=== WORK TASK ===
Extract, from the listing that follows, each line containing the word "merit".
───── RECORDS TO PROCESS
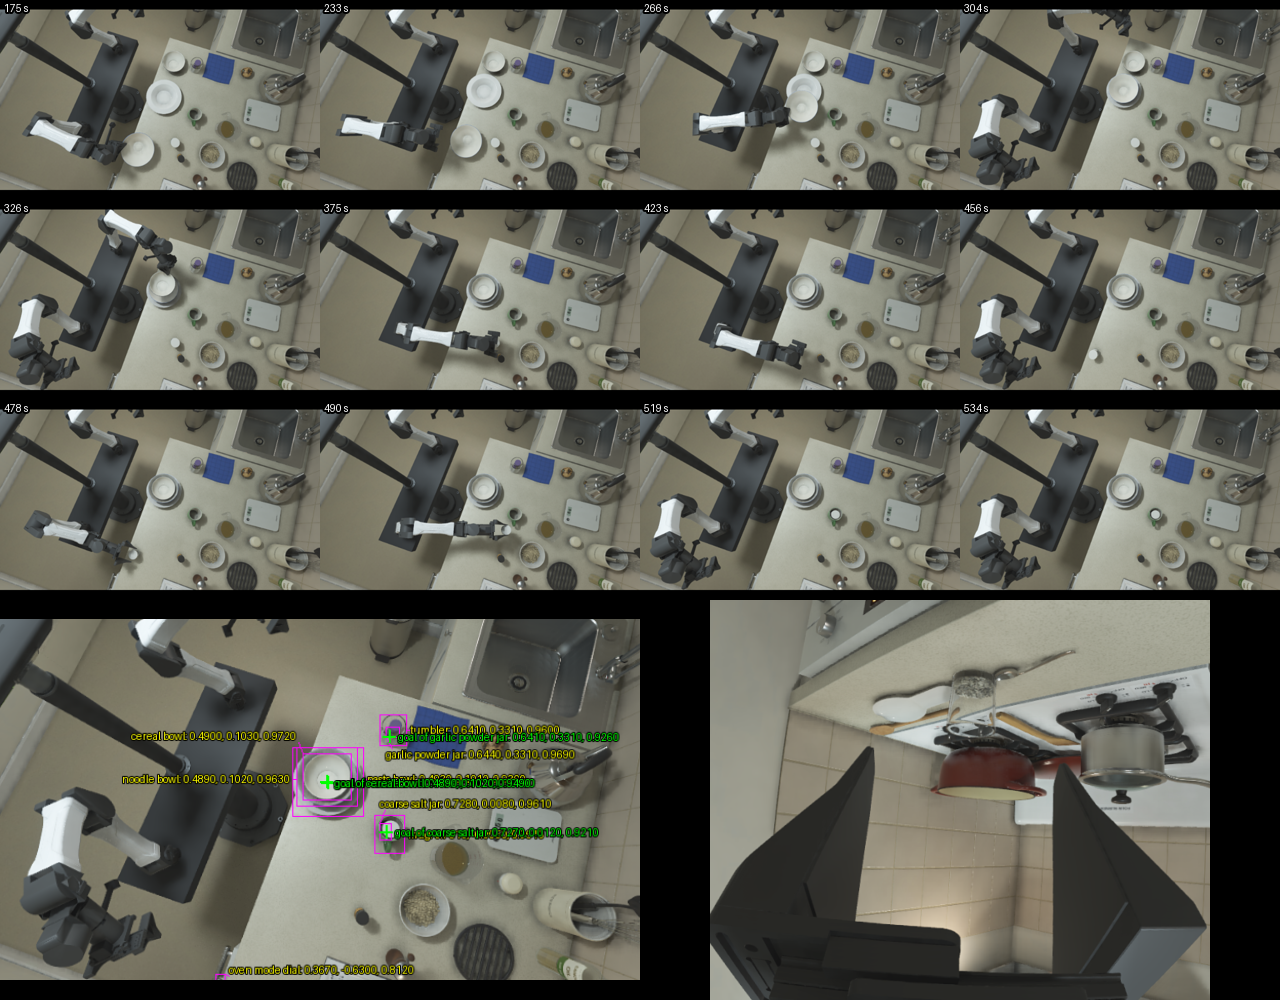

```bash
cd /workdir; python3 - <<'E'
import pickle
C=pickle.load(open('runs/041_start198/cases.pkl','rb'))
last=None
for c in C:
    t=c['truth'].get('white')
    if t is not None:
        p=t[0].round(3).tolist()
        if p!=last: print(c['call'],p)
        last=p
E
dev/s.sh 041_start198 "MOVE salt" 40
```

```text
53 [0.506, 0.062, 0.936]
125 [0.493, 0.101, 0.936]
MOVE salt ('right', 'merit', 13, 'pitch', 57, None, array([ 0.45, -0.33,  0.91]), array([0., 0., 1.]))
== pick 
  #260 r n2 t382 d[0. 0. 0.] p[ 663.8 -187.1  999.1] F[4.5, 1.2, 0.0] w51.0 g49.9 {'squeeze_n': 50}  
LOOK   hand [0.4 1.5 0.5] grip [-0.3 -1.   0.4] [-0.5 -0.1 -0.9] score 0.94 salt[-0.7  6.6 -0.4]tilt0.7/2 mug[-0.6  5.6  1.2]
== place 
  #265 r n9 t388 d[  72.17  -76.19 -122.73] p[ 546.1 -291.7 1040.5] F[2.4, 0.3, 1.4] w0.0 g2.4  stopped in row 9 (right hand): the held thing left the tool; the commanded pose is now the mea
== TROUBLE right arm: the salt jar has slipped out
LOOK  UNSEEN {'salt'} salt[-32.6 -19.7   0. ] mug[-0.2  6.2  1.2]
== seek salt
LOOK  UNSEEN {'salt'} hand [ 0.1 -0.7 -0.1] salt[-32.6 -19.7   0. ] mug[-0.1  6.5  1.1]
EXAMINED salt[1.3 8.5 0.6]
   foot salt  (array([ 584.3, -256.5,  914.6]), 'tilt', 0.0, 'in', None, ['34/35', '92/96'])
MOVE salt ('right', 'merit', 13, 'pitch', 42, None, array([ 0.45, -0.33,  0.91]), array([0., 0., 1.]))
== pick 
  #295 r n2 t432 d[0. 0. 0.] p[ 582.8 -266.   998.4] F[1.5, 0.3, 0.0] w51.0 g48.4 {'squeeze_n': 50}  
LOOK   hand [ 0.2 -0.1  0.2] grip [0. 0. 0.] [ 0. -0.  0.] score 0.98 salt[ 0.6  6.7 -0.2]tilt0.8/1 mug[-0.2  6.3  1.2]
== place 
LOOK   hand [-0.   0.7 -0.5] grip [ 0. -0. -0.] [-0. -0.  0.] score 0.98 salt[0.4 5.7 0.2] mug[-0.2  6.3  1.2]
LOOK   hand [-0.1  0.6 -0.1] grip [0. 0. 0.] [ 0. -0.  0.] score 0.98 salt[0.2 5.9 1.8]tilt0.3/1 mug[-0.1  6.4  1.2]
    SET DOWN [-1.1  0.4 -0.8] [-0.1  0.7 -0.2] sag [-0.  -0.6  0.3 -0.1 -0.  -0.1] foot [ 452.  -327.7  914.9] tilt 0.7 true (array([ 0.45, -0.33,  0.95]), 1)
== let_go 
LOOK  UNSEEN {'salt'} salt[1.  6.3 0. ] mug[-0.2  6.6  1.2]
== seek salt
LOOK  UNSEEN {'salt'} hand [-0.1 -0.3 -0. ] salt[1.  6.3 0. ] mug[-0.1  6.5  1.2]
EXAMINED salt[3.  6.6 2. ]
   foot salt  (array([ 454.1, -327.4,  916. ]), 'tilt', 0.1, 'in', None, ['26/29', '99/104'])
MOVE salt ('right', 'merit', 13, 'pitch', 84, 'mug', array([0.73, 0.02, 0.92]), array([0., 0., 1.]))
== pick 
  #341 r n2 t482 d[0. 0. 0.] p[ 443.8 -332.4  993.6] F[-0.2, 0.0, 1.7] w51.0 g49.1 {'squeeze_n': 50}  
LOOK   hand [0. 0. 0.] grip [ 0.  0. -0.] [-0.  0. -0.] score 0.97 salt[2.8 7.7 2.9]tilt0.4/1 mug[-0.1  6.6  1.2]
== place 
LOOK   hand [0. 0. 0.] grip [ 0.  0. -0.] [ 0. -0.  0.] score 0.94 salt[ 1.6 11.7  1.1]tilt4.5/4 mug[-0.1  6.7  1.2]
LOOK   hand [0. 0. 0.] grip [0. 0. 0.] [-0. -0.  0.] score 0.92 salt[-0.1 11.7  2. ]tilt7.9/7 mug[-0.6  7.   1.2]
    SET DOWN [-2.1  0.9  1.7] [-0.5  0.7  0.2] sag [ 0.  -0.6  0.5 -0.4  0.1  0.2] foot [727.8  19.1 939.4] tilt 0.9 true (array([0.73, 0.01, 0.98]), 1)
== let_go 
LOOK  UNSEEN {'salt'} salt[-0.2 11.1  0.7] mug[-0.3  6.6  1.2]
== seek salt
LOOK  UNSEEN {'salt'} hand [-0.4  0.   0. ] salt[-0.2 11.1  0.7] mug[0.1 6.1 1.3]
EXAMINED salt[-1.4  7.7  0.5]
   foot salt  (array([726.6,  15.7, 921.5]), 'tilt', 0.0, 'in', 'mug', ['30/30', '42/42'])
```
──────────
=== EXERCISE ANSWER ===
MOVE salt ('right', 'merit', 13, 'pitch', 57, None, array([ 0.45, -0.33,  0.91]), array([0., 0., 1.]))
MOVE salt ('right', 'merit', 13, 'pitch', 42, None, array([ 0.45, -0.33,  0.91]), array([0., 0., 1.]))
MOVE salt ('right', 'merit', 13, 'pitch', 84, 'mug', array([0.73, 0.02, 0.92]), array([0., 0., 1.]))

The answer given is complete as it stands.